舌先がゆっくり上顎を往復する動きに、背筋がぞわぞわした。
「ん…………っ」
頬の内側から歯列をなぞっていく景吾の舌に、見えない分神経が集中してしまう。置き場に困って縮こまった私の舌を、優しい舌が何度も撫でる。
「ん、ぁ……っ」
舌先が触れ合って、無意識にぴくっと肩が跳ねた。景吾はまた、私を解放する。唇を優しく拭う指先に、意図せず身体が震えた。
「、……っ」
景吾が至近距離で、何かを堪えるように眉を寄せる。
「……怖いか? 嫌なら、言ってくれ。じゃねぇと、…………そんな顔見てたら、もっとしたくなる」
そんな顔、と言われても自分の顔なんて見えない。景吾は僅かに上気した頬で、アイスブルーの瞳に熱い光を宿して私を見下ろしている。余裕のなさそうな、不思議な表情。

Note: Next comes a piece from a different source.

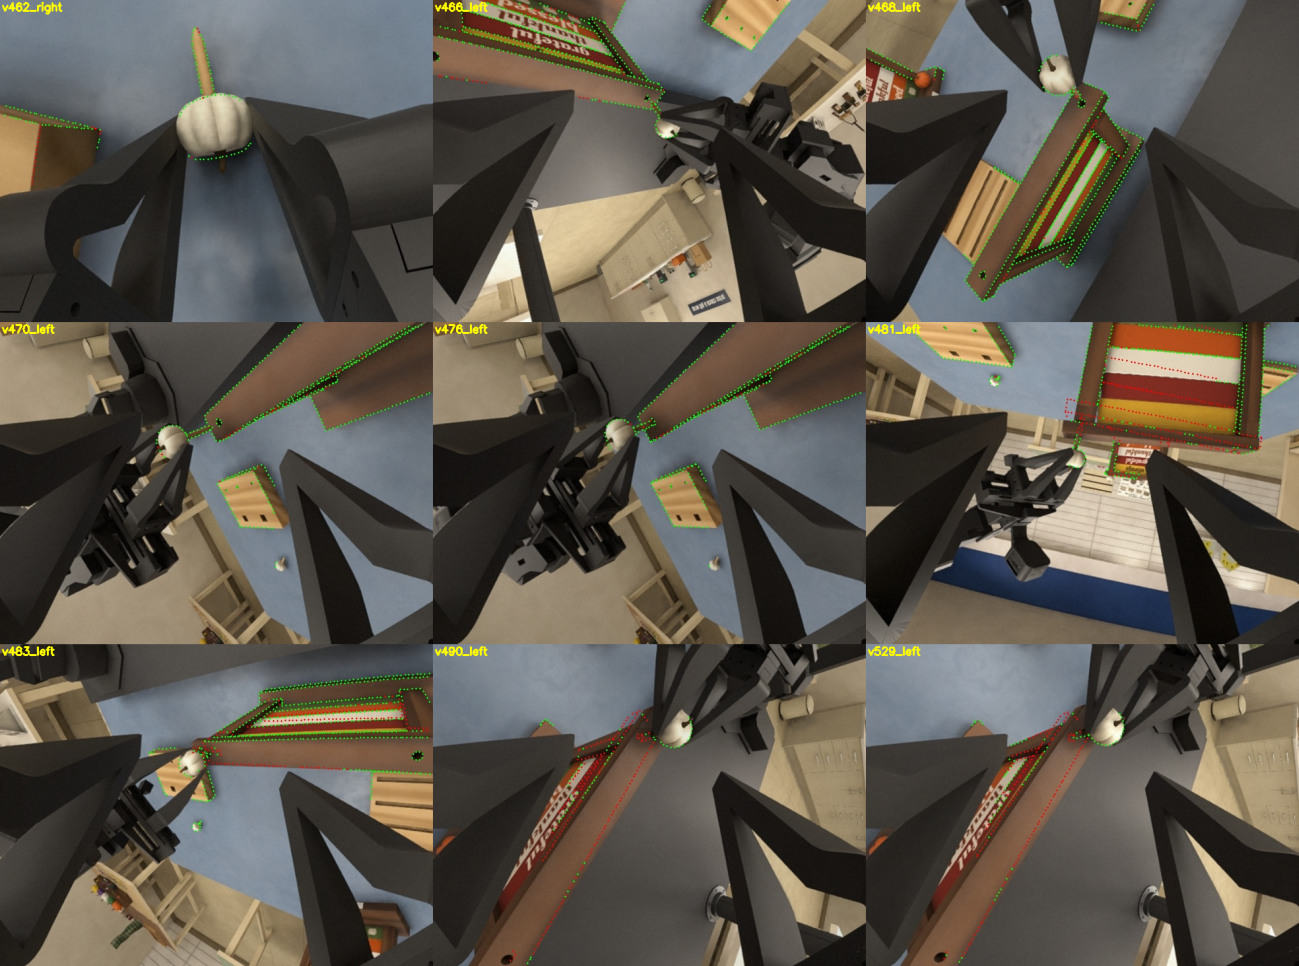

「……私のファーストキスは、景ちゃんだもん。嫌なんて……今更だよ」
いけない、としても。
この優しさを、この愛情を、手放せない私は罪深いのでしょうか。
「景ちゃんなら…………嫌じゃ、ない」
許されないとしても。
この口づけを欲してしまう私は罪深いのでしょうか。
「…………怖かったら、噛んでいい」
唇が塞がれて、キスが深くなる。
ギシ、とベッドが軋む。
貪るようなキスに、頭の芯が痺れた。絡められた舌から快感が背筋を走る。多分景ちゃんは、キスが上手いんだろう。気付けば私の身体には力が入らなくなって、彼の背を抱き返すこともできなくなっていた。
「ん、ぁ……っ」
ちゅ、と唇ごと舌を吸われて、目を開けていられない。気持ちが良くて、頭に霞がかっていく。
「景、ちゃ…………」
「希々…………好きだ」
呼吸が、熱い。頬が、熱い。
欲の滲む眼差しで私に触れる景吾の髪を撫でたくて、でも手が持ち上がらない。疼く身体の熱をどうにかしたいのに、動けない。
キスをねだるように遠慮がちに舌を伸ばすと、景ちゃんは私の指に指を絡めながら、溶けてしまいそうになる口づけをくれた。
「ん、ぁ…………っん、」
キスが怖いものという認識から、気持ち良いものという認識へと塗り替えられていく。
くたり、と四肢から力が抜けた私の上で、景ちゃんは喉を鳴らした。
「けい、ちゃん…………おとこのひと、みらい…………」
舌が回らない。なのに、嫌じゃない。
僅かに乱れた呼吸を整える景吾が、男の人、に見えた。
「……一応俺は、男だからな」
景ちゃんは小さく笑って、いつもの触れるだけのキスに切り替えた。
「ふ、…………」
もうそれさえも心地良くて、何も考えられなくなった。景ちゃんからのキスは、禁断の果実のように私を甘く誘う。
今していることがいけないことなのかどうかなんて、頭から消えていた。気持ちが良くて、ふわふわとした眠気が襲ってくる。
「けい、ちゃ…………」
「…………好きだ、希々…………」
「ぁ…………」
心地良さに包まれた私は、いつとも知れず眠りに落ちていた。